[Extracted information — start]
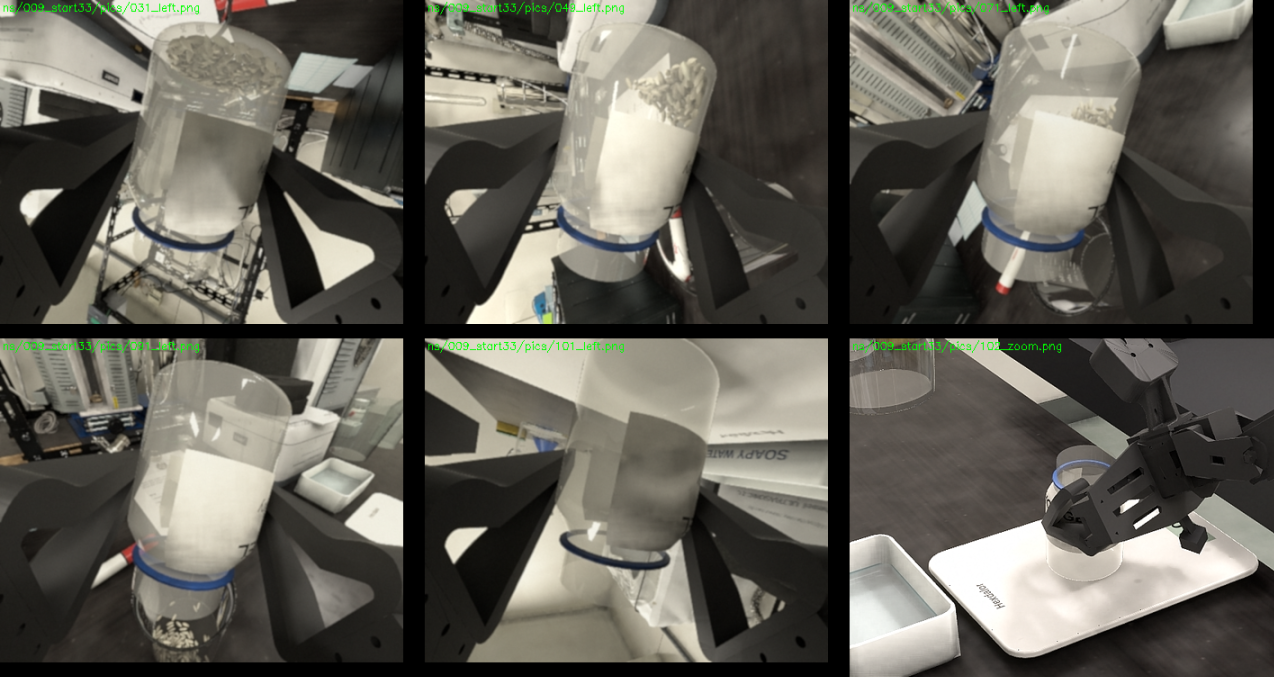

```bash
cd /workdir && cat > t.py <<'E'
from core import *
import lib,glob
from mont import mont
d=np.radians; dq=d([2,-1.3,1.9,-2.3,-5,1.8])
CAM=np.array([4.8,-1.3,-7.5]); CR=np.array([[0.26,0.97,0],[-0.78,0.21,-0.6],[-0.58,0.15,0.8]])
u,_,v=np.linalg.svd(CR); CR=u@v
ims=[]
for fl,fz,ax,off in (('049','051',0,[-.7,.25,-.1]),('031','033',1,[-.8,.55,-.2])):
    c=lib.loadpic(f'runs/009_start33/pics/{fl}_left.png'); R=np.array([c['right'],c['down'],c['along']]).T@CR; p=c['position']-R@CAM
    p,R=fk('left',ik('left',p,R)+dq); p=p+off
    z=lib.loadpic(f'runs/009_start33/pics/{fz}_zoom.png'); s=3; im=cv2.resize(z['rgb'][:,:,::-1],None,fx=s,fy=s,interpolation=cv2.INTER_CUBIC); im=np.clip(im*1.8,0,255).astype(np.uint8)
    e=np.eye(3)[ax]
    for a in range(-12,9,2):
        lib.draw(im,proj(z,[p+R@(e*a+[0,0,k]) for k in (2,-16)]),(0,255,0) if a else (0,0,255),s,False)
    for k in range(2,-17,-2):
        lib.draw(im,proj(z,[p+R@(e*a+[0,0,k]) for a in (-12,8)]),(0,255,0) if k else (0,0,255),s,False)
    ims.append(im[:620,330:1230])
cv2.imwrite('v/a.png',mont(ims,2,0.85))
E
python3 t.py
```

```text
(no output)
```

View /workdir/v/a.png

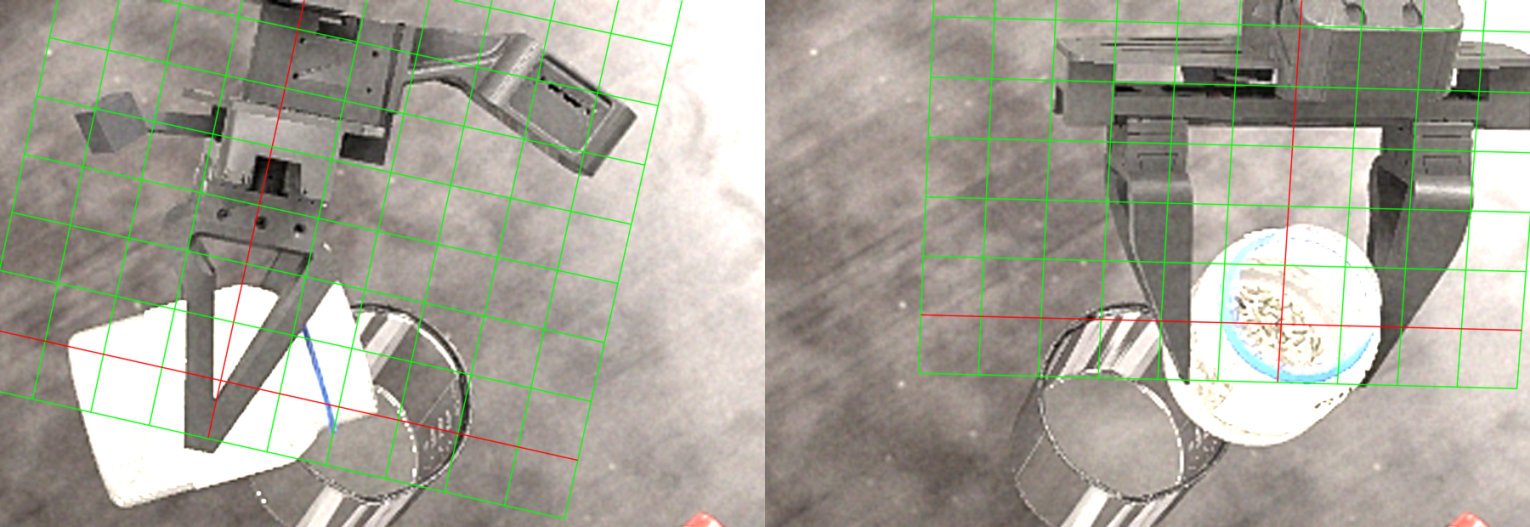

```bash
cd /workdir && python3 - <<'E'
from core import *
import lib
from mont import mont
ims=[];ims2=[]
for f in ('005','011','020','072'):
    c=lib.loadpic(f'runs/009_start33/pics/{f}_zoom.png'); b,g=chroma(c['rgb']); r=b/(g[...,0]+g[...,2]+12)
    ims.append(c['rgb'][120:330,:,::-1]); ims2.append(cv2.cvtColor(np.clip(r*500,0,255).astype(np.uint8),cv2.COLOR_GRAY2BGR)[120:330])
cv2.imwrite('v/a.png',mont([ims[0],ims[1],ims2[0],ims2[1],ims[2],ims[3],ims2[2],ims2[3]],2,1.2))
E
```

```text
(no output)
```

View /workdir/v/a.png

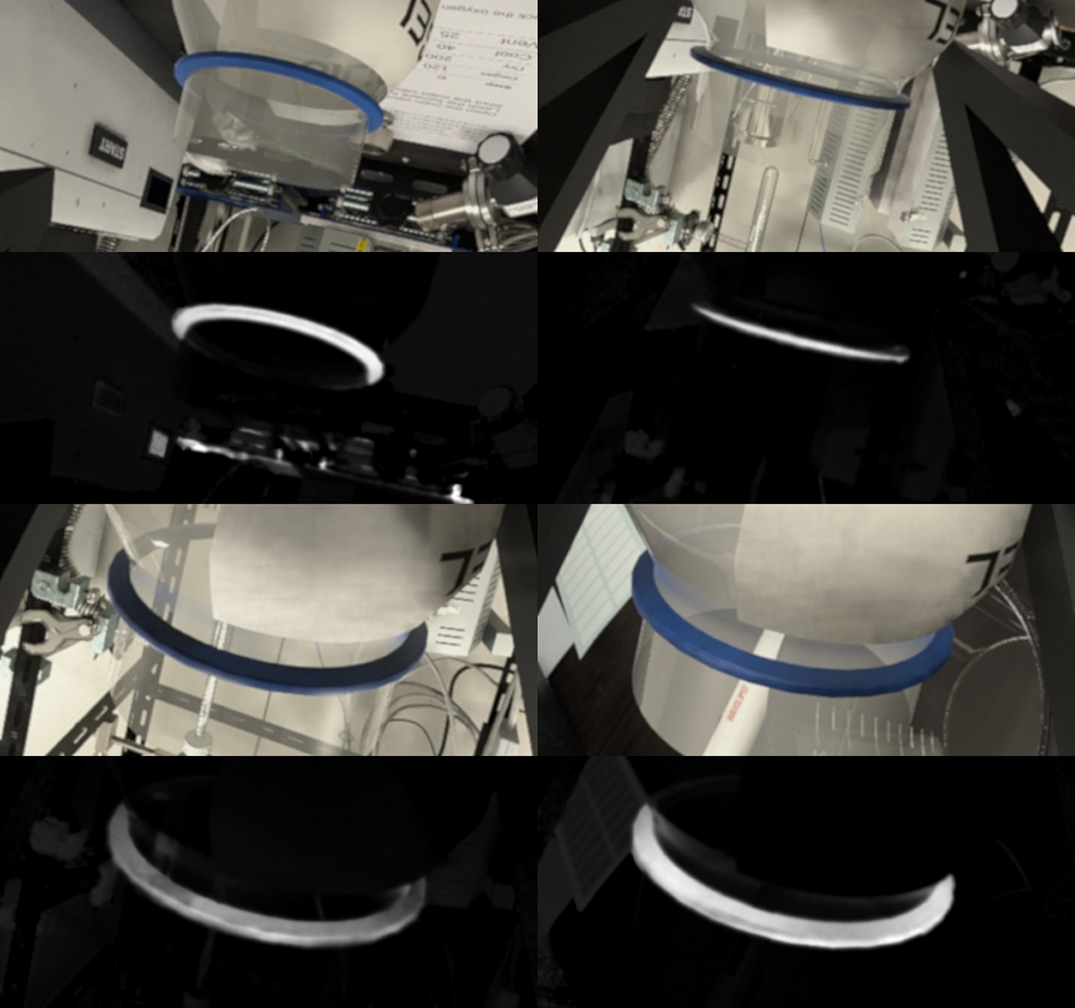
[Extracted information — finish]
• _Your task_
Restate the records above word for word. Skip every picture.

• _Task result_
```bash
cd /workdir && cat > t.py <<'E'
from core import *
import lib,glob
from mont import mont
d=np.radians; dq=d([2,-1.3,1.9,-2.3,-5,1.8])
CAM=np.array([4.8,-1.3,-7.5]); CR=np.array([[0.26,0.97,0],[-0.78,0.21,-0.6],[-0.58,0.15,0.8]])
u,_,v=np.linalg.svd(CR); CR=u@v
ims=[]
for fl,fz,ax,off in (('049','051',0,[-.7,.25,-.1]),('031','033',1,[-.8,.55,-.2])):
    c=lib.loadpic(f'runs/009_start33/pics/{fl}_left.png'); R=np.array([c['right'],c['down'],c['along']]).T@CR; p=c['position']-R@CAM
    p,R=fk('left',ik('left',p,R)+dq); p=p+off
    z=lib.loadpic(f'runs/009_start33/pics/{fz}_zoom.png'); s=3; im=cv2.resize(z['rgb'][:,:,::-1],None,fx=s,fy=s,interpolation=cv2.INTER_CUBIC); im=np.clip(im*1.8,0,255).astype(np.uint8)
    e=np.eye(3)[ax]
    for a in range(-12,9,2):
        lib.draw(im,proj(z,[p+R@(e*a+[0,0,k]) for k in (2,-16)]),(0,255,0) if a else (0,0,255),s,False)
    for k in range(2,-17,-2):
        lib.draw(im,proj(z,[p+R@(e*a+[0,0,k]) for a in (-12,8)]),(0,255,0) if k else (0,0,255),s,False)
    ims.append(im[:620,330:1230])
cv2.imwrite('v/a.png',mont(ims,2,0.85))
E
python3 t.py
```

```text
(no output)
```

View /workdir/v/a.png


```bash
cd /workdir && python3 - <<'E'
from core import *
import lib
from mont import mont
ims=[];ims2=[]
for f in ('005','011','020','072'):
    c=lib.loadpic(f'runs/009_start33/pics/{f}_zoom.png'); b,g=chroma(c['rgb']); r=b/(g[...,0]+g[...,2]+12)
    ims.append(c['rgb'][120:330,:,::-1]); ims2.append(cv2.cvtColor(np.clip(r*500,0,255).astype(np.uint8),cv2.COLOR_GRAY2BGR)[120:330])
cv2.imwrite('v/a.png',mont([ims[0],ims[1],ims2[0],ims2[1],ims[2],ims[3],ims2[2],ims2[3]],2,1.2))
E
```

```text
(no output)
```

View /workdir/v/a.png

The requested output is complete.